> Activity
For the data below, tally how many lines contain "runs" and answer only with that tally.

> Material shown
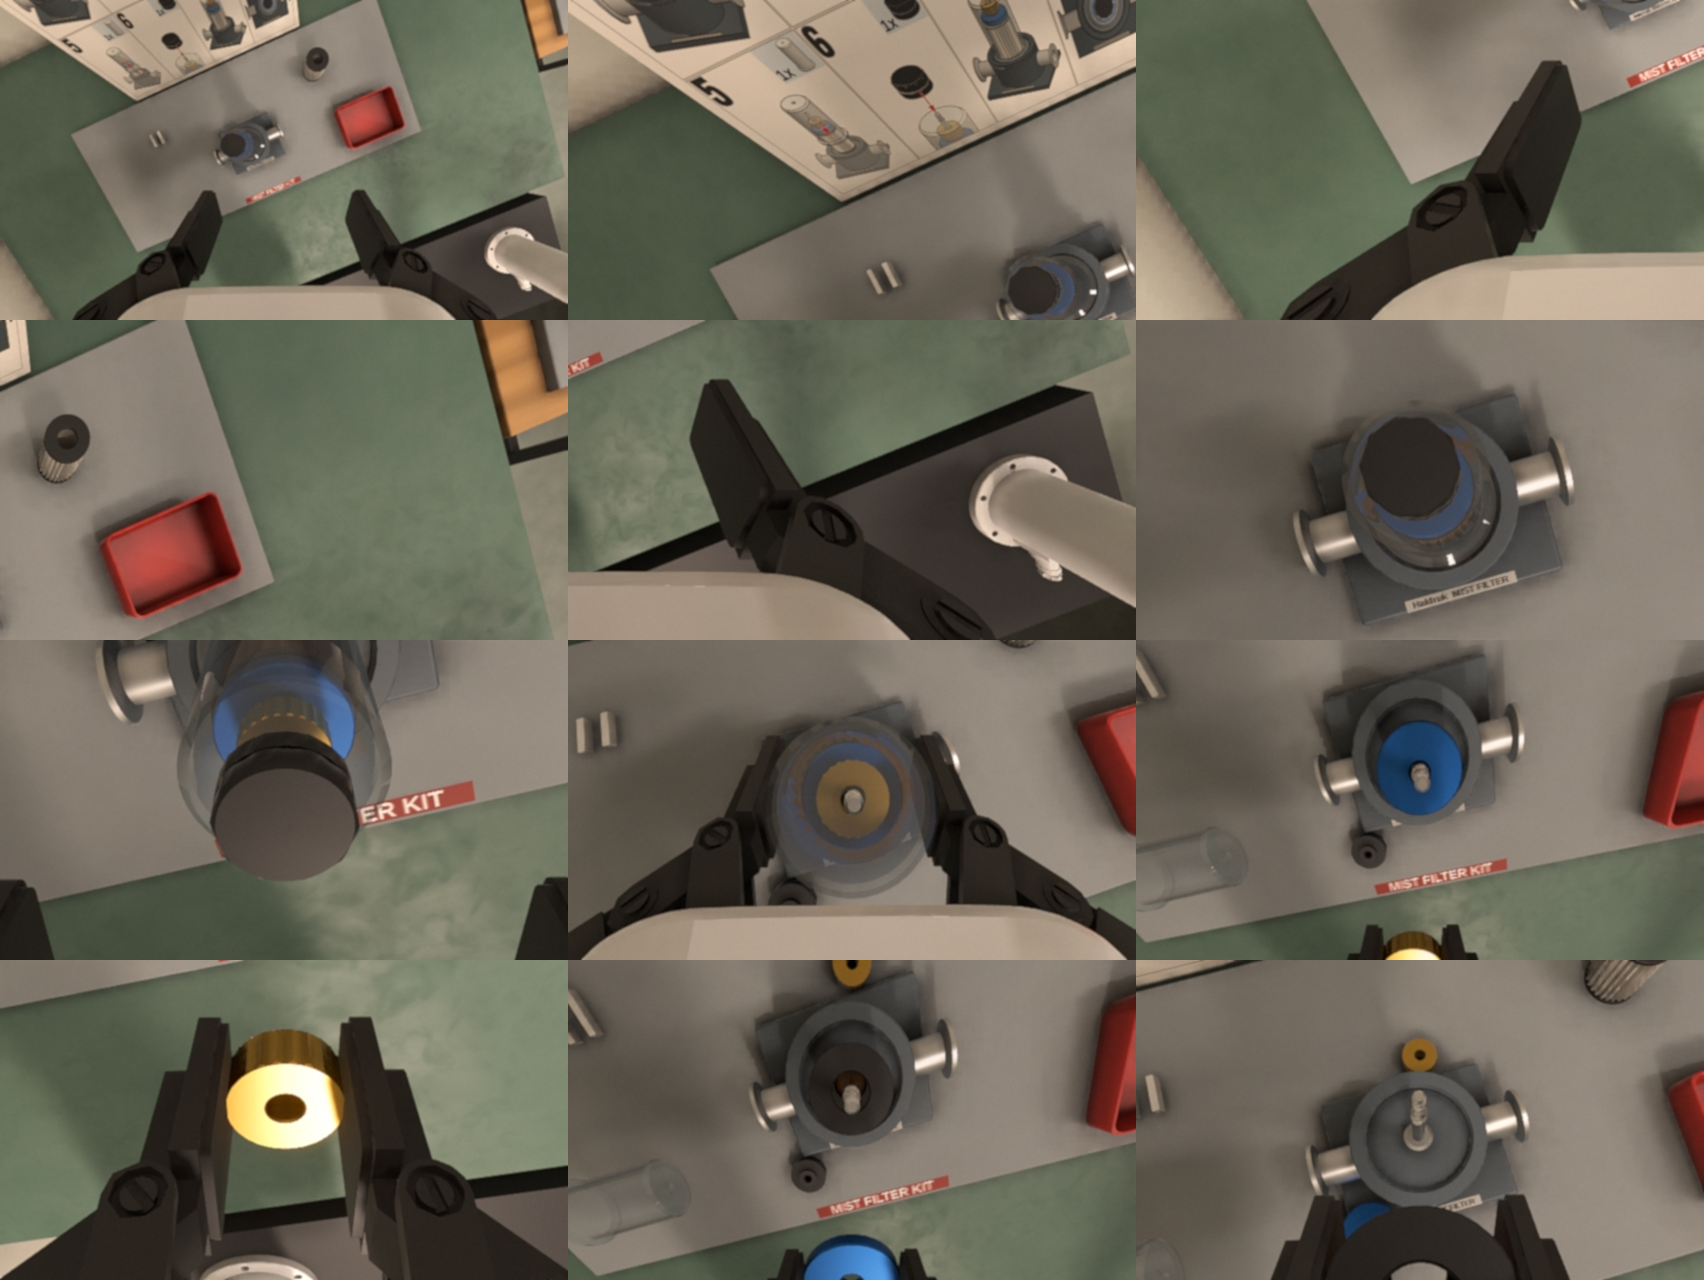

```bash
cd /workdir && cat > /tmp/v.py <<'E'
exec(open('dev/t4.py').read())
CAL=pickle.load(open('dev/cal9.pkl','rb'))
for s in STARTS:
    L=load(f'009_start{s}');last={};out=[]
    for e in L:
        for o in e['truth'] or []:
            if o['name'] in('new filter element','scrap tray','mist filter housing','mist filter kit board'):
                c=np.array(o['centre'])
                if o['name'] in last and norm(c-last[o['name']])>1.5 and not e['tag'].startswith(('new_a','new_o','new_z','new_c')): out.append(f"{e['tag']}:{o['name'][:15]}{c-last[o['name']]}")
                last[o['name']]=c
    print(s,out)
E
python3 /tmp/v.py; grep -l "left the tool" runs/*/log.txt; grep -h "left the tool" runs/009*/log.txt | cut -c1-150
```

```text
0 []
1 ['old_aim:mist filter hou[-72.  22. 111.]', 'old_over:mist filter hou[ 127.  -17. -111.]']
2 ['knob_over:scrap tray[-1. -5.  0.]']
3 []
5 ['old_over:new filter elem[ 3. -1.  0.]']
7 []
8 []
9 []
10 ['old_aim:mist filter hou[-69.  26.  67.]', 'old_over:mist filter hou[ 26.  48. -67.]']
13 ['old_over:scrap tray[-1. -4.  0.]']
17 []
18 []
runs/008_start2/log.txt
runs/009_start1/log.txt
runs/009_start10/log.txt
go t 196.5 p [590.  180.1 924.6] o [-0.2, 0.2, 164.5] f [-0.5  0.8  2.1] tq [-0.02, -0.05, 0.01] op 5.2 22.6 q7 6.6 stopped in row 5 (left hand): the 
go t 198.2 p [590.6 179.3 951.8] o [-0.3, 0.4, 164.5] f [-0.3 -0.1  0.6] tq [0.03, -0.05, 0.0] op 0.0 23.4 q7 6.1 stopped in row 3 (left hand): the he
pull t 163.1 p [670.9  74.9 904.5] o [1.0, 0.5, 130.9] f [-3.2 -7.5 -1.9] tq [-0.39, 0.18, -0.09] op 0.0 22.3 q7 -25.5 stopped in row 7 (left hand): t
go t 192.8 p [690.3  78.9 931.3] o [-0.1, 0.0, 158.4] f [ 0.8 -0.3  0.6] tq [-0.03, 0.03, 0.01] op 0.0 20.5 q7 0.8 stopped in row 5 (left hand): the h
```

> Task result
4